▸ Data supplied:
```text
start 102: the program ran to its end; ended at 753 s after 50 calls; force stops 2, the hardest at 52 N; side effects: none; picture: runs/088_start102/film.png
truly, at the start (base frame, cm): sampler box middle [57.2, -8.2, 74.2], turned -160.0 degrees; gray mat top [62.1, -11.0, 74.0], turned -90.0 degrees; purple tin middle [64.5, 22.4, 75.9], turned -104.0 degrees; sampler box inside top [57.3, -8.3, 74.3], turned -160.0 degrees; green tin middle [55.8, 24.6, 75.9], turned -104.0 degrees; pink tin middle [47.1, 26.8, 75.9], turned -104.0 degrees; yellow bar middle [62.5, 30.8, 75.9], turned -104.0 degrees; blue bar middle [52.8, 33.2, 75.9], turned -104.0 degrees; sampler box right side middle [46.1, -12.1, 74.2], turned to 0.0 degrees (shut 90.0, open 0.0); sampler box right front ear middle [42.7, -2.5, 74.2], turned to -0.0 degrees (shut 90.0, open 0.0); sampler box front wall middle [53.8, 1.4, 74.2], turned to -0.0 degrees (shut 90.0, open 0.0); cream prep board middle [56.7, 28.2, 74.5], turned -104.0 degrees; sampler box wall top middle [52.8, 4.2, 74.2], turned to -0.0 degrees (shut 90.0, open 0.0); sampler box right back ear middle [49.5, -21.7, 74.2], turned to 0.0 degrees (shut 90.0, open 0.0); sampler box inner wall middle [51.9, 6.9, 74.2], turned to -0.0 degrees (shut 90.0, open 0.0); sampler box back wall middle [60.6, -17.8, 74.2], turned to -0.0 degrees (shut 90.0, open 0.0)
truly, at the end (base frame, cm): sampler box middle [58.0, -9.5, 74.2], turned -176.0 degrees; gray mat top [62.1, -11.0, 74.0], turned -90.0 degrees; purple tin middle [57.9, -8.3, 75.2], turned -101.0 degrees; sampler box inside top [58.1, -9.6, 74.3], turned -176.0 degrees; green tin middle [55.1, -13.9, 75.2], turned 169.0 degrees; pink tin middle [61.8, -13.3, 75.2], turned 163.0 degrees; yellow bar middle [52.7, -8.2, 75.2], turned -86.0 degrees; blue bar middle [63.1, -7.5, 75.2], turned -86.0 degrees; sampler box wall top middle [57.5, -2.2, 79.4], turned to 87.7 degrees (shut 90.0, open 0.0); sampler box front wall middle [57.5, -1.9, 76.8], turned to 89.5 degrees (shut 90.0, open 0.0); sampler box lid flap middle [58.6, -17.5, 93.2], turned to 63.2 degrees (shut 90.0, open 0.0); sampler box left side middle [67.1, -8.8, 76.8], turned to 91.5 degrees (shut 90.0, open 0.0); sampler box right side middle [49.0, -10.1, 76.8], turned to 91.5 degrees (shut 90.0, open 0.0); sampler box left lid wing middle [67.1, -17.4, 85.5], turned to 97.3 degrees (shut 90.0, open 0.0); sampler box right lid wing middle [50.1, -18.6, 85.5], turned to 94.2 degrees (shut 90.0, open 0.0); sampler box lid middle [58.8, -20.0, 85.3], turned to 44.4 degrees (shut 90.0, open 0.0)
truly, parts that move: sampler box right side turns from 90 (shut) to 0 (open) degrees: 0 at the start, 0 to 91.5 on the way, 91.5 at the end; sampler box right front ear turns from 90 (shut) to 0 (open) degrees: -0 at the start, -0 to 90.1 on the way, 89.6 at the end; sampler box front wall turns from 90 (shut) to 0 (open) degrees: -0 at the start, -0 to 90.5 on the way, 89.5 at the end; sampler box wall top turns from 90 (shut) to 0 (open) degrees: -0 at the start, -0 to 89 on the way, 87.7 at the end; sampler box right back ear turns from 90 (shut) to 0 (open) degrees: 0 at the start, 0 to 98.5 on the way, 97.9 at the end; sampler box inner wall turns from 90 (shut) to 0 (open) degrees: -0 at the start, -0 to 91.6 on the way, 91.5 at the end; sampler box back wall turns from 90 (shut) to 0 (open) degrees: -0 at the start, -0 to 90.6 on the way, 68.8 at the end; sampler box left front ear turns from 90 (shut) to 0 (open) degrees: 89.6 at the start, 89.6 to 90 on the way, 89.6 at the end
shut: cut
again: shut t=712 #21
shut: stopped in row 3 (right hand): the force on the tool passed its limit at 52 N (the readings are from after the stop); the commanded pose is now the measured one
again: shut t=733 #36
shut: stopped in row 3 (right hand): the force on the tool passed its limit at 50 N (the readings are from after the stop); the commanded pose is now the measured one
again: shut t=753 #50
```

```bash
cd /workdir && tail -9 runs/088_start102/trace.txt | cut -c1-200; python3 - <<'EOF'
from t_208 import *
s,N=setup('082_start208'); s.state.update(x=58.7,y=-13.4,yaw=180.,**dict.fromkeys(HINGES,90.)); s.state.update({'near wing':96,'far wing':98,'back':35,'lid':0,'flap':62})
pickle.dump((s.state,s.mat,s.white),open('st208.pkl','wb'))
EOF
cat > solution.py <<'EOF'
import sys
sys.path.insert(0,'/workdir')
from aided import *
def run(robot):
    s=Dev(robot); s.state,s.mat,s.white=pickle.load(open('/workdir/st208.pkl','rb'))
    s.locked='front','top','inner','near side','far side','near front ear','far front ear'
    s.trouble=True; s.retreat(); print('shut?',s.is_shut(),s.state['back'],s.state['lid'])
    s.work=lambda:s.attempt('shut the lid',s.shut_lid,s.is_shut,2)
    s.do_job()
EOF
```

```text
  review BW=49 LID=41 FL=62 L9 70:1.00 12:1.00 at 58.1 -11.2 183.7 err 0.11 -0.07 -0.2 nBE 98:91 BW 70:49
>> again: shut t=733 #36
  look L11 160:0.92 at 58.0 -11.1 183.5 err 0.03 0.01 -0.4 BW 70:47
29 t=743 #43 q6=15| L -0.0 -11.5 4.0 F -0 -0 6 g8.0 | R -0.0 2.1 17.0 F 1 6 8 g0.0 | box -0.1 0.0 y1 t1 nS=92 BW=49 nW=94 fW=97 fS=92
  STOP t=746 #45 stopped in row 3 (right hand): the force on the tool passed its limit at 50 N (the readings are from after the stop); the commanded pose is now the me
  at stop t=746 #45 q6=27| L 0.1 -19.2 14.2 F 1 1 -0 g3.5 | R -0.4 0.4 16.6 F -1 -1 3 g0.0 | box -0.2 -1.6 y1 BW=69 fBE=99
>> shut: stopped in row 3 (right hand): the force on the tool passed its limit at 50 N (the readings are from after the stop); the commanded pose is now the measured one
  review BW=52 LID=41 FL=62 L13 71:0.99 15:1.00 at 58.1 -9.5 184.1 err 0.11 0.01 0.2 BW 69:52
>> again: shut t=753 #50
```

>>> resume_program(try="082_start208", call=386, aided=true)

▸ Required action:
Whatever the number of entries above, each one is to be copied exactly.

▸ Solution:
```text
start 102: the program ran to its end; ended at 753 s after 50 calls; force stops 2, the hardest at 52 N; side effects: none; picture: runs/088_start102/film.png
truly, at the start (base frame, cm): sampler box middle [57.2, -8.2, 74.2], turned -160.0 degrees; gray mat top [62.1, -11.0, 74.0], turned -90.0 degrees; purple tin middle [64.5, 22.4, 75.9], turned -104.0 degrees; sampler box inside top [57.3, -8.3, 74.3], turned -160.0 degrees; green tin middle [55.8, 24.6, 75.9], turned -104.0 degrees; pink tin middle [47.1, 26.8, 75.9], turned -104.0 degrees; yellow bar middle [62.5, 30.8, 75.9], turned -104.0 degrees; blue bar middle [52.8, 33.2, 75.9], turned -104.0 degrees; sampler box right side middle [46.1, -12.1, 74.2], turned to 0.0 degrees (shut 90.0, open 0.0); sampler box right front ear middle [42.7, -2.5, 74.2], turned to -0.0 degrees (shut 90.0, open 0.0); sampler box front wall middle [53.8, 1.4, 74.2], turned to -0.0 degrees (shut 90.0, open 0.0); cream prep board middle [56.7, 28.2, 74.5], turned -104.0 degrees; sampler box wall top middle [52.8, 4.2, 74.2], turned to -0.0 degrees (shut 90.0, open 0.0); sampler box right back ear middle [49.5, -21.7, 74.2], turned to 0.0 degrees (shut 90.0, open 0.0); sampler box inner wall middle [51.9, 6.9, 74.2], turned to -0.0 degrees (shut 90.0, open 0.0); sampler box back wall middle [60.6, -17.8, 74.2], turned to -0.0 degrees (shut 90.0, open 0.0)
truly, at the end (base frame, cm): sampler box middle [58.0, -9.5, 74.2], turned -176.0 degrees; gray mat top [62.1, -11.0, 74.0], turned -90.0 degrees; purple tin middle [57.9, -8.3, 75.2], turned -101.0 degrees; sampler box inside top [58.1, -9.6, 74.3], turned -176.0 degrees; green tin middle [55.1, -13.9, 75.2], turned 169.0 degrees; pink tin middle [61.8, -13.3, 75.2], turned 163.0 degrees; yellow bar middle [52.7, -8.2, 75.2], turned -86.0 degrees; blue bar middle [63.1, -7.5, 75.2], turned -86.0 degrees; sampler box wall top middle [57.5, -2.2, 79.4], turned to 87.7 degrees (shut 90.0, open 0.0); sampler box front wall middle [57.5, -1.9, 76.8], turned to 89.5 degrees (shut 90.0, open 0.0); sampler box lid flap middle [58.6, -17.5, 93.2], turned to 63.2 degrees (shut 90.0, open 0.0); sampler box left side middle [67.1, -8.8, 76.8], turned to 91.5 degrees (shut 90.0, open 0.0); sampler box right side middle [49.0, -10.1, 76.8], turned to 91.5 degrees (shut 90.0, open 0.0); sampler box left lid wing middle [67.1, -17.4, 85.5], turned to 97.3 degrees (shut 90.0, open 0.0); sampler box right lid wing middle [50.1, -18.6, 85.5], turned to 94.2 degrees (shut 90.0, open 0.0); sampler box lid middle [58.8, -20.0, 85.3], turned to 44.4 degrees (shut 90.0, open 0.0)
truly, parts that move: sampler box right side turns from 90 (shut) to 0 (open) degrees: 0 at the start, 0 to 91.5 on the way, 91.5 at the end; sampler box right front ear turns from 90 (shut) to 0 (open) degrees: -0 at the start, -0 to 90.1 on the way, 89.6 at the end; sampler box front wall turns from 90 (shut) to 0 (open) degrees: -0 at the start, -0 to 90.5 on the way, 89.5 at the end; sampler box wall top turns from 90 (shut) to 0 (open) degrees: -0 at the start, -0 to 89 on the way, 87.7 at the end; sampler box right back ear turns from 90 (shut) to 0 (open) degrees: 0 at the start, 0 to 98.5 on the way, 97.9 at the end; sampler box inner wall turns from 90 (shut) to 0 (open) degrees: -0 at the start, -0 to 91.6 on the way, 91.5 at the end; sampler box back wall turns from 90 (shut) to 0 (open) degrees: -0 at the start, -0 to 90.6 on the way, 68.8 at the end; sampler box left front ear turns from 90 (shut) to 0 (open) degrees: 89.6 at the start, 89.6 to 90 on the way, 89.6 at the end
shut: cut
again: shut t=712 #21
shut: stopped in row 3 (right hand): the force on the tool passed its limit at 52 N (the readings are from after the stop); the commanded pose is now the measured one
again: shut t=733 #36
shut: stopped in row 3 (right hand): the force on the tool passed its limit at 50 N (the readings are from after the stop); the commanded pose is now the measured one
again: shut t=753 #50
```

```bash
cd /workdir && tail -9 runs/088_start102/trace.txt | cut -c1-200; python3 - <<'EOF'
from t_208 import *
s,N=setup('082_start208'); s.state.update(x=58.7,y=-13.4,yaw=180.,**dict.fromkeys(HINGES,90.)); s.state.update({'near wing':96,'far wing':98,'back':35,'lid':0,'flap':62})
pickle.dump((s.state,s.mat,s.white),open('st208.pkl','wb'))
EOF
cat > solution.py <<'EOF'
import sys
sys.path.insert(0,'/workdir')
from aided import *
def run(robot):
    s=Dev(robot); s.state,s.mat,s.white=pickle.load(open('/workdir/st208.pkl','rb'))
    s.locked='front','top','inner','near side','far side','near front ear','far front ear'
    s.trouble=True; s.retreat(); print('shut?',s.is_shut(),s.state['back'],s.state['lid'])
    s.work=lambda:s.attempt('shut the lid',s.shut_lid,s.is_shut,2)
    s.do_job()
EOF
```

```text
  review BW=49 LID=41 FL=62 L9 70:1.00 12:1.00 at 58.1 -11.2 183.7 err 0.11 -0.07 -0.2 nBE 98:91 BW 70:49
>> again: shut t=733 #36
  look L11 160:0.92 at 58.0 -11.1 183.5 err 0.03 0.01 -0.4 BW 70:47
29 t=743 #43 q6=15| L -0.0 -11.5 4.0 F -0 -0 6 g8.0 | R -0.0 2.1 17.0 F 1 6 8 g0.0 | box -0.1 0.0 y1 t1 nS=92 BW=49 nW=94 fW=97 fS=92
  STOP t=746 #45 stopped in row 3 (right hand): the force on the tool passed its limit at 50 N (the readings are from after the stop); the commanded pose is now the me
  at stop t=746 #45 q6=27| L 0.1 -19.2 14.2 F 1 1 -0 g3.5 | R -0.4 0.4 16.6 F -1 -1 3 g0.0 | box -0.2 -1.6 y1 BW=69 fBE=99
>> shut: stopped in row 3 (right hand): the force on the tool passed its limit at 50 N (the readings are from after the stop); the commanded pose is now the measured one
  review BW=52 LID=41 FL=62 L13 71:0.99 15:1.00 at 58.1 -9.5 184.1 err 0.11 0.01 0.2 BW 69:52
>> again: shut t=753 #50
```

>>> resume_program(try="082_start208", call=386, aided=true)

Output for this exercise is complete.